Двенадцать. Как вырезанных апостолов на деревянном средневековом алтаре за гробом.
Пастор с проплешиной что-то заунывно читал из книги, стоя в лучах солнца, пробивающихся из высоких старинных витражей, поблескивая стеклами своих очков. Пара хористов неэмоционально что-то выдавали на латыни. Затем, гроб вынесли и мы пошли за ним, как овцы. На улице светило солнце, озаряя все после дождя. Сочно пахла земля, кладбищенская трава, блестели лужи. Жизнь бурлила. Я подумал, что Мириам так же давала счастье, когда нам было плохо, она была нашим солнцем в середине осени.
А дальше Киркдейл с серыми одинаковыми надгробными камнями. Я смотрел, как исчезал черный гроб в яме. Я видел всю ту же четкость линий белоснежных скул во всем — в резьбе на гробе, в мраморе памятников, в живых людях. Меня преследовал этот образ.
 — Я отомщу… Обещаю, Мирра. Я отомщу…
— Что? Ты мне? — Стеф наклонился ко мне, думая, что обратился к нему.
Но я заткнулся. Крепко стиснул зубы и твердил про себя: «Я отомщу».
Отдайте мне приказ, как собаке, чтобы нашел по следу. Отдайте.
— Странно, что Виктора нет.
— Он на допросе. — Донеслось до меня.
Я посмотрел на Реджину и заметил, что она постарела.
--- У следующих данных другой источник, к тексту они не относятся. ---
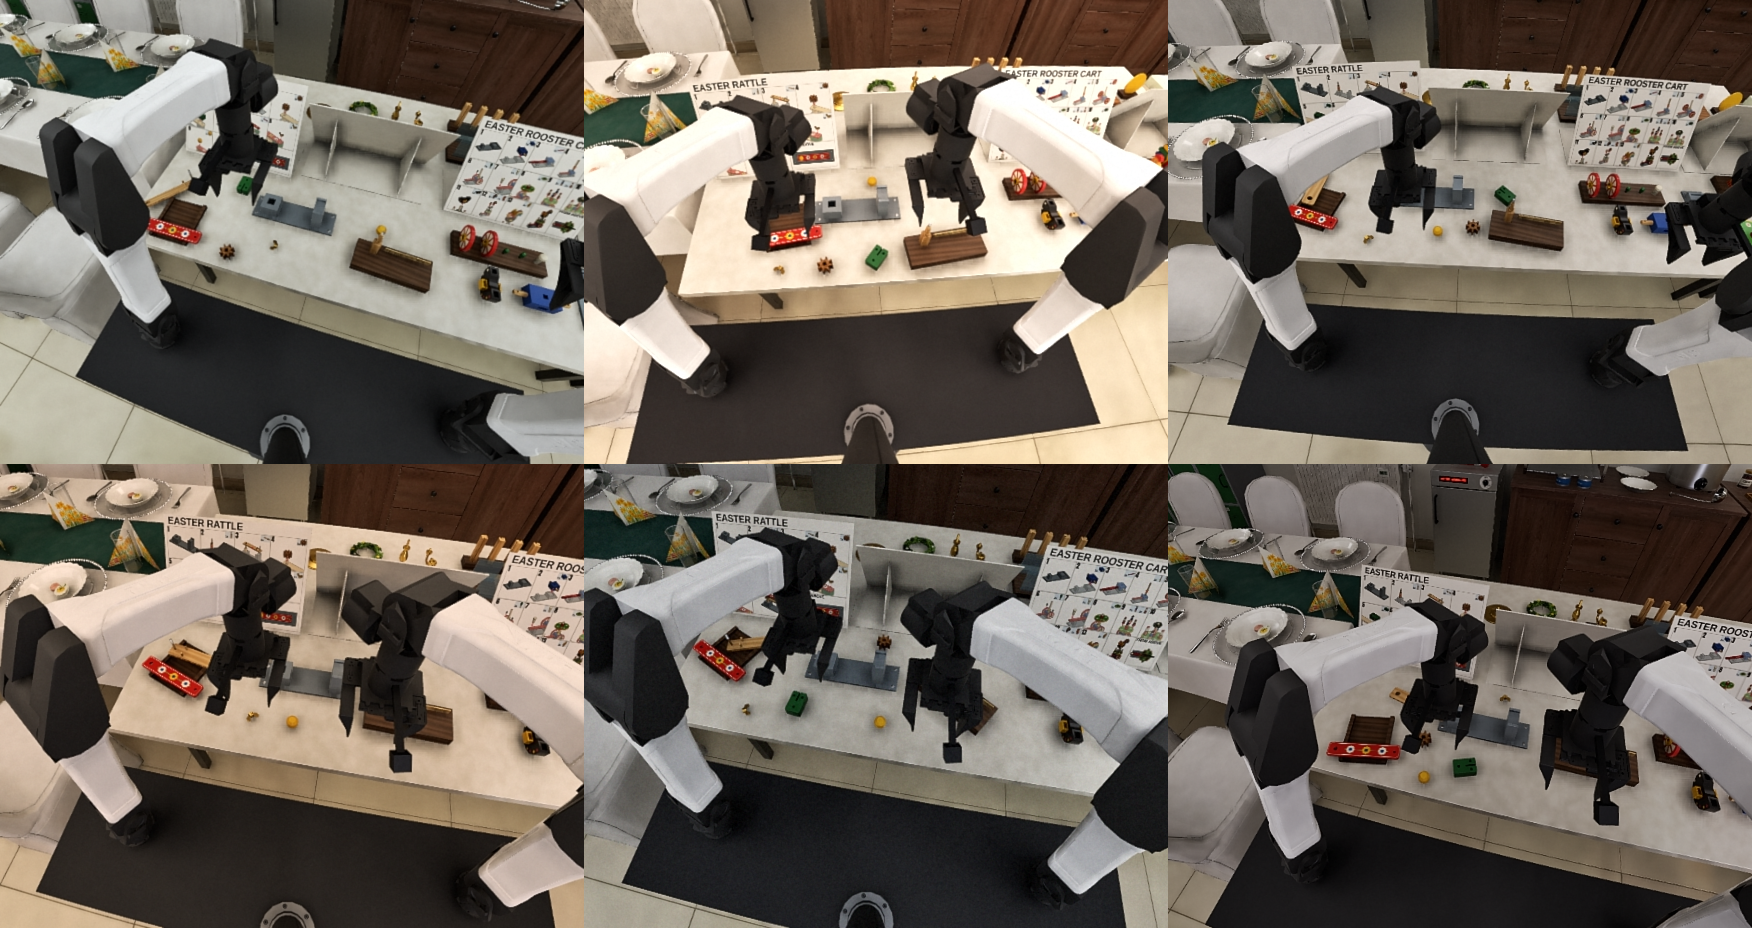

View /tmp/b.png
Ева рядом казалась бледной и серой.
Виктора нет… Я чувствовал, как огонь разрастался в груди. Я ненавидел так, что все мои внутренности начало скручивать. Казалось, ненависть преобразовывалась в нечто кипящее, рвущееся через грудную клетку. Хотелось орать до хрипоты, бить до крови, рвать и метать до уничтожения. Но я стиснул кулаки и пытался сдержать это, несмотря на дрожь от переполняющего гнева. Магия гудела во мне так, что заложило уши.
Убить.
Стереть с лица земли.

Чтобы его труп был поломан и искорежен.
Химер не хоронят. Их сжигают либо в крематории, либо на костре Инквизиции. Вот и его хотелось сжечь. Лучше бы живьем!
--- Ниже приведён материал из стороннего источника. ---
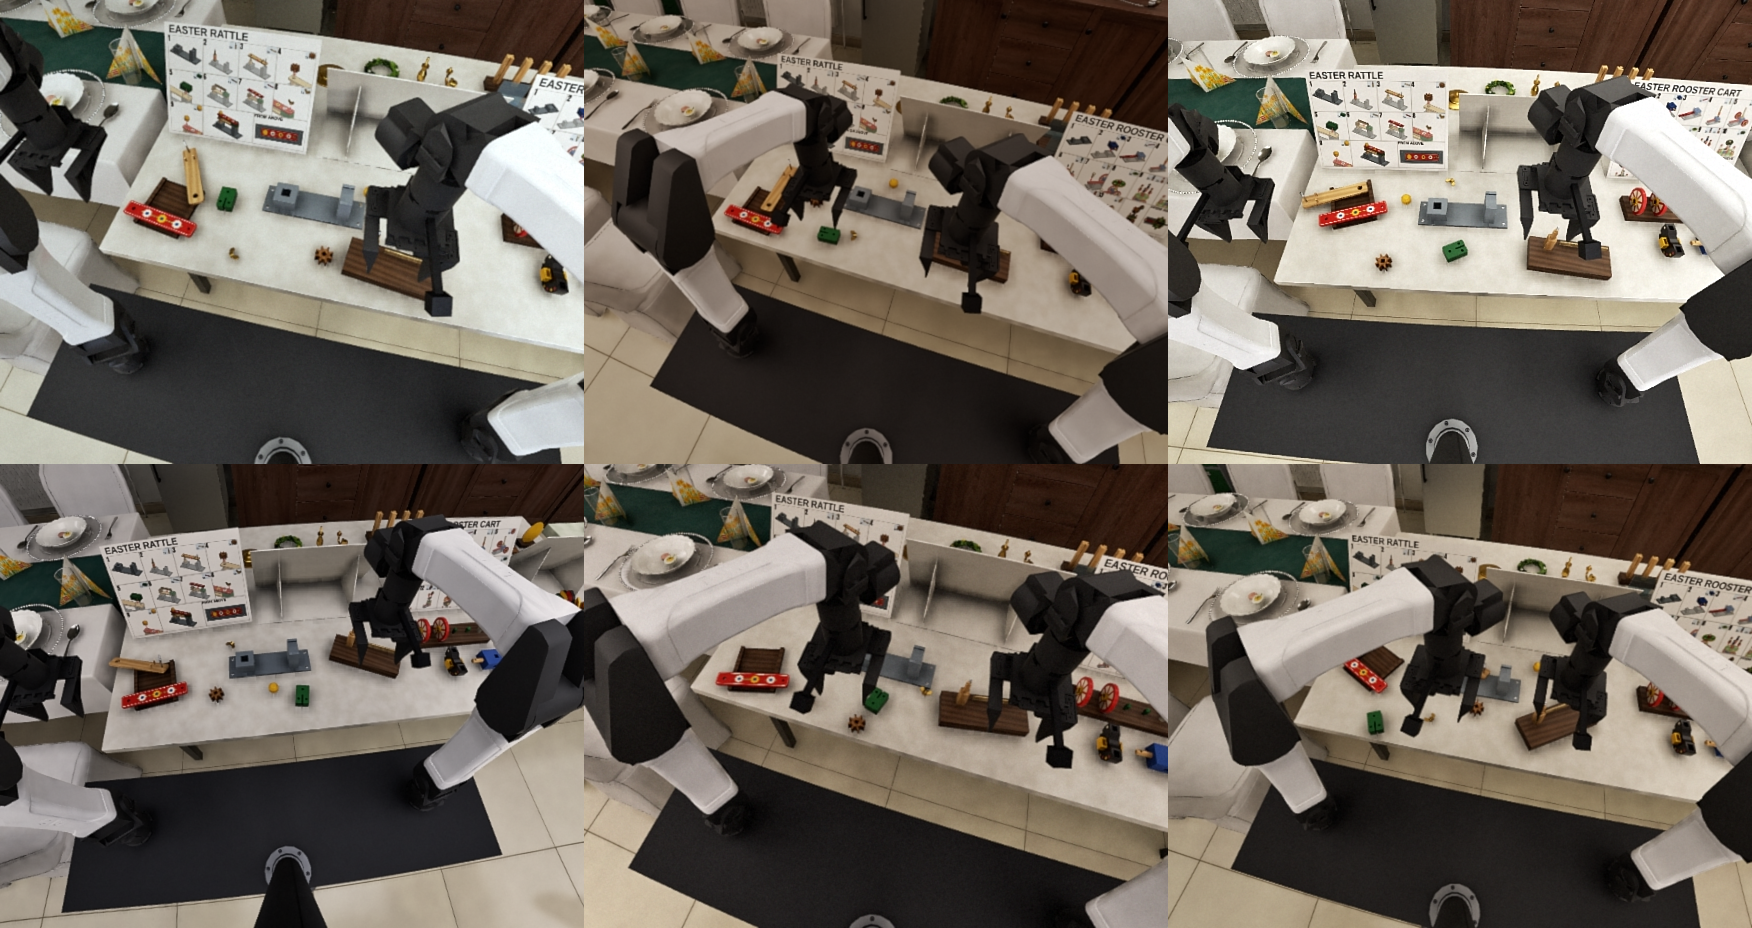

Мириам, это он? Не так ли? Дай знак! Он предал тебя! Его не было рядом! Ты его ждала в том номере? Я знаю. Я помню, как Архивариус говорил, что хозяин гостиницы знал тебя!
Ты не дружила с Химерами. Кроме этого ублюдка Савова. Ты его любила, но ты сомневалась в нем. Из-за него тебя убили.
В кармане лежала цепочка Мириам с нанизанным на нее кольцом — единственное, что я взял после морга. Сил не хватило похоронить с сестрой. Я сжимал ее и твердил, умоляя небеса откликнуться: «Дай знак! Это он? Дай знак…».
Когда гроб оказался в яме, я подошел, держа в руке розу. Одну бордовую. Для моей сестры. Я никогда никому не дарил цветы…
И вот я разжал заледеневшие пальцы, цветок сорвался в пустоту и мягко ударился о крышку. Пара лепестков оторвалось и отлетело. А дальше в могилу посыпались целые букеты. Как было много цветов! Они хоронили Мириам. Они закрывали своими лепестками и стеблями гроб. Кидали все. Все двенадцать. Женщины тихо плакали, всхлипывая в носовые платки, у некоторых мужчин в глазах стояли слезы.
— Пойдем? — Мягко попросил Стефан.
И я ушел. Ушел сиротой.
Теперь у меня никого и ничего, кроме желания отомстить.